Neuroprotective Potential of Raloxifene via G-Protein-Coupled Estrogen Receptors in A beta-Oligomer-Induced Neuronal Injury

Amyloid-beta (A beta) is one of the causes of Alzheimer's disease (AD), damaging nerve membranes and inducing neurotoxicity. AD is more prevalent in female patients than in male patients, and women are more susceptible to developing AD due to the decline in estrogen levels around menopause. Raloxifene, a selective estrogen receptor modulator, exhibits protective effects by activating the transmembrane G-protein-coupled estrogen receptor (GPER).

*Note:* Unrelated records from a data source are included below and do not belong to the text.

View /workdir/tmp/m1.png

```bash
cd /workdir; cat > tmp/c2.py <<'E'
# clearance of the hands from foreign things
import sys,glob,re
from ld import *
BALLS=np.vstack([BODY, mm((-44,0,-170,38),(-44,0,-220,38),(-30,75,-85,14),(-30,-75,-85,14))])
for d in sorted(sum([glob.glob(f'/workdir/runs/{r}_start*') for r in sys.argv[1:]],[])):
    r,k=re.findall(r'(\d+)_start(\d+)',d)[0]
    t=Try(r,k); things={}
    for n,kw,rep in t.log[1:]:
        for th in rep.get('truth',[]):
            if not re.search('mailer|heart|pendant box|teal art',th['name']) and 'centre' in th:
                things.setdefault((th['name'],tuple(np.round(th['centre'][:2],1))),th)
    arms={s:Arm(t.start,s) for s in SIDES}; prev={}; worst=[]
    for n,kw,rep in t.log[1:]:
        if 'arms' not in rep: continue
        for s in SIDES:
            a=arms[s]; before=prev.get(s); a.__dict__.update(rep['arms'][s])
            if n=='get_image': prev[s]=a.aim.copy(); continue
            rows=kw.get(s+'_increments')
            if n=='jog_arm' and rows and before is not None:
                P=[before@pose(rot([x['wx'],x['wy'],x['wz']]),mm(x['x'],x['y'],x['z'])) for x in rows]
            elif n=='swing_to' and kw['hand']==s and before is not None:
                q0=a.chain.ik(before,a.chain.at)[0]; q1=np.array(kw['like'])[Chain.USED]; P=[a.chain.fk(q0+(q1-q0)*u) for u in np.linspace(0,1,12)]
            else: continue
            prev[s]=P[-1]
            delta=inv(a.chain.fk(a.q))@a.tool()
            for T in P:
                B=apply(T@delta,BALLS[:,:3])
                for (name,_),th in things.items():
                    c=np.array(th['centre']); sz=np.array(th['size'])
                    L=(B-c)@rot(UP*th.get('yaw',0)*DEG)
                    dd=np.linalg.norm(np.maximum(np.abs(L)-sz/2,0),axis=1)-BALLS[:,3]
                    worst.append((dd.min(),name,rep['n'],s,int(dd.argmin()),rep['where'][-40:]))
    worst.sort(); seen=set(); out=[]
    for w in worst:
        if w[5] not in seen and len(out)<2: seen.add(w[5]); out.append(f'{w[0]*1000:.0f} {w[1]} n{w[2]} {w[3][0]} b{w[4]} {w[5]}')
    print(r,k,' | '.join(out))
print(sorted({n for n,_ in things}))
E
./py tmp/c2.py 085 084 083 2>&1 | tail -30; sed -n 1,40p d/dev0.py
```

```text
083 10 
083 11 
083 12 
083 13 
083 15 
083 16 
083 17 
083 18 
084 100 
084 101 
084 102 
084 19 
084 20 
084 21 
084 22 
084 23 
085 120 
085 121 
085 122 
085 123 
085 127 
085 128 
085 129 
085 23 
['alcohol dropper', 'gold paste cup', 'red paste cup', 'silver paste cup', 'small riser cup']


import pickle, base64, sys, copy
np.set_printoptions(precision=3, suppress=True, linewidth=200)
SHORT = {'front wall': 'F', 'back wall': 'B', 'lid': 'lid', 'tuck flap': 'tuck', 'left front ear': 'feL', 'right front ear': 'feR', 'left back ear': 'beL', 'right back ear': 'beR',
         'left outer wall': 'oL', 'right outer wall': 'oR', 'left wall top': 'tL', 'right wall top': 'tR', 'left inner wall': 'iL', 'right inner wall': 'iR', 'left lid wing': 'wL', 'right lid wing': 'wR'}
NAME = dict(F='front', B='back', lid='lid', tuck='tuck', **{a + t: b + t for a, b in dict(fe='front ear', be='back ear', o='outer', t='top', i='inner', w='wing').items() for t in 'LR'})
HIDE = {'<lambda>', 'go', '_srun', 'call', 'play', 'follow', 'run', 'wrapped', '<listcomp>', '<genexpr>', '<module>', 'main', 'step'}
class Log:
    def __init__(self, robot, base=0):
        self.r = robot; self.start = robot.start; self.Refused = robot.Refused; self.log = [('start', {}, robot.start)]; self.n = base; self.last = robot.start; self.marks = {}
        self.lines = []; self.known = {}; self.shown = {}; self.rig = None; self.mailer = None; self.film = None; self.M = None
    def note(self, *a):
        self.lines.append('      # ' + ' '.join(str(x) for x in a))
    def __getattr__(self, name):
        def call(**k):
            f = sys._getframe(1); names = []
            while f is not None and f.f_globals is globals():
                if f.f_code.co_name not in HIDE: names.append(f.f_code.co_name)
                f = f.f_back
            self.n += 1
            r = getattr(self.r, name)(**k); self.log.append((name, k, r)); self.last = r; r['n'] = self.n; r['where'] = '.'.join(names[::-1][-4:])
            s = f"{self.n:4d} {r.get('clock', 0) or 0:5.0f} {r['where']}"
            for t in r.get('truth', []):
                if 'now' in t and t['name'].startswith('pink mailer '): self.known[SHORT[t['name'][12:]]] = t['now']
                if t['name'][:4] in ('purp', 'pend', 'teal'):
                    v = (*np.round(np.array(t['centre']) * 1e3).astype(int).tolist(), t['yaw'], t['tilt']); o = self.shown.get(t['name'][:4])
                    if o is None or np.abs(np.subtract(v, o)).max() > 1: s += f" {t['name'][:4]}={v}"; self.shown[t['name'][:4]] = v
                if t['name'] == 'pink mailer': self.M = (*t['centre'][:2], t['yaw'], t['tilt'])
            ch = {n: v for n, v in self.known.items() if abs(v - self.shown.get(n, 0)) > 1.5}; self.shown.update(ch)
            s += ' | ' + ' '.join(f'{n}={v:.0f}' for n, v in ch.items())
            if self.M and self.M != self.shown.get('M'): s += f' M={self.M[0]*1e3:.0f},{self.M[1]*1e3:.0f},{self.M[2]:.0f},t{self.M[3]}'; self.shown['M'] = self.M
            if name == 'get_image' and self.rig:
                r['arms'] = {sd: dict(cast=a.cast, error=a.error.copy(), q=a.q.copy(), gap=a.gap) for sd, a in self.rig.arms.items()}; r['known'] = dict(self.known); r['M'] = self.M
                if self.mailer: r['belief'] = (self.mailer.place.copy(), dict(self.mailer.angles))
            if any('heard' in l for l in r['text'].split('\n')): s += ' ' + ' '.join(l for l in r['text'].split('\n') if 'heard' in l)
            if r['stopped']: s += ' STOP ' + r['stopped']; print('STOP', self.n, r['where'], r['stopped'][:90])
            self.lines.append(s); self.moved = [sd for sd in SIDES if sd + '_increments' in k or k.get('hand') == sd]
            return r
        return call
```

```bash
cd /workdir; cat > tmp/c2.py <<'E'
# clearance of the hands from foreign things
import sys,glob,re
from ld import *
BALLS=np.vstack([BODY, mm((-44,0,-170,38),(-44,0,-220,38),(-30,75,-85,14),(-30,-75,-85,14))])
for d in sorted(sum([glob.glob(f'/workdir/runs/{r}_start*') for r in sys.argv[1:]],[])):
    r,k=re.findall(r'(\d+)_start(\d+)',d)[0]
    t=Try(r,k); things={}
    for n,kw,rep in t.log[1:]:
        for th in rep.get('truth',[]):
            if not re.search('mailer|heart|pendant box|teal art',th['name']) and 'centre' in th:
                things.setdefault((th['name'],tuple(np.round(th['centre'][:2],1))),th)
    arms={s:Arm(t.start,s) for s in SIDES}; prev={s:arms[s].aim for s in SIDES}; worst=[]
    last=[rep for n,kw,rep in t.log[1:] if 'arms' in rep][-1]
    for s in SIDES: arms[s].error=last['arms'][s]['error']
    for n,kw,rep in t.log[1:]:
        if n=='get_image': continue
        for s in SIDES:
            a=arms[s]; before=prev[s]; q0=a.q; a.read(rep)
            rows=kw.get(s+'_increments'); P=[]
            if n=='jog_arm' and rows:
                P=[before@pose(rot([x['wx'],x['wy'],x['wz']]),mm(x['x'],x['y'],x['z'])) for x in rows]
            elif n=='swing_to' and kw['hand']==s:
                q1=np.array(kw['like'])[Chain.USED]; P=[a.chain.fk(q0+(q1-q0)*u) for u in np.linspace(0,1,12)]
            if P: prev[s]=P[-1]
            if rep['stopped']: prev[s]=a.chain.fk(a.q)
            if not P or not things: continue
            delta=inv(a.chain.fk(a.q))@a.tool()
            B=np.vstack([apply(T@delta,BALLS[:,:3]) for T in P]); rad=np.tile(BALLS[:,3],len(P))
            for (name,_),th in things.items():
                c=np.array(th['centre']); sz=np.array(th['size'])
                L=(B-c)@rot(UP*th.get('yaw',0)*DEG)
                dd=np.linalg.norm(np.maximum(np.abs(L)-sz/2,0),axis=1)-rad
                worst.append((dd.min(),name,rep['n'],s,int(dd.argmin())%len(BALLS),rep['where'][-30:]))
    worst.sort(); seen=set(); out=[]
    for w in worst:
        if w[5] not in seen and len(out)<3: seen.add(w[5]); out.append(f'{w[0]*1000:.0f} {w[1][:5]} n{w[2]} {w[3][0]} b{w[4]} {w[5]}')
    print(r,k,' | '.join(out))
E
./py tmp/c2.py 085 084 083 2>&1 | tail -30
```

Additionally, raloxifene prevents mild cognitive impairment and restores cognition. However, the influence of raloxifene via GPER on highly toxic A beta-oligomers (A beta o)-induced neurotoxicity remains uncertain. In this study, we investigated the GPER-mediated neuroprotective effects of raloxifene against the neurotoxicity caused by A beta o-induced cytotoxicity. The impact of raloxifene on A beta o-induced cell damage was evaluated using measures such as cell viability, production of reactive oxygen species (ROS) and mitochondrial ROS, peroxidation of cell-membrane phospholipids, and changes in intracellular calcium ion concentration ([Ca2+]i) levels. Raloxifene hindered A fio-induced oxidative stress and reduced excessive [Ca2+]i, resulting in improved cell viability. Furthermore, these effects of raloxifene were inhibited with pretreatment with a GPER antagonist. Our findings suggest that raloxifene safeguards against A fio-induced neurotoxicity by modifying oxidative parameters and maintaining [Ca2+] i homeostasis. Raloxifene may prove effective in preventing and inhibiting the progression of AD.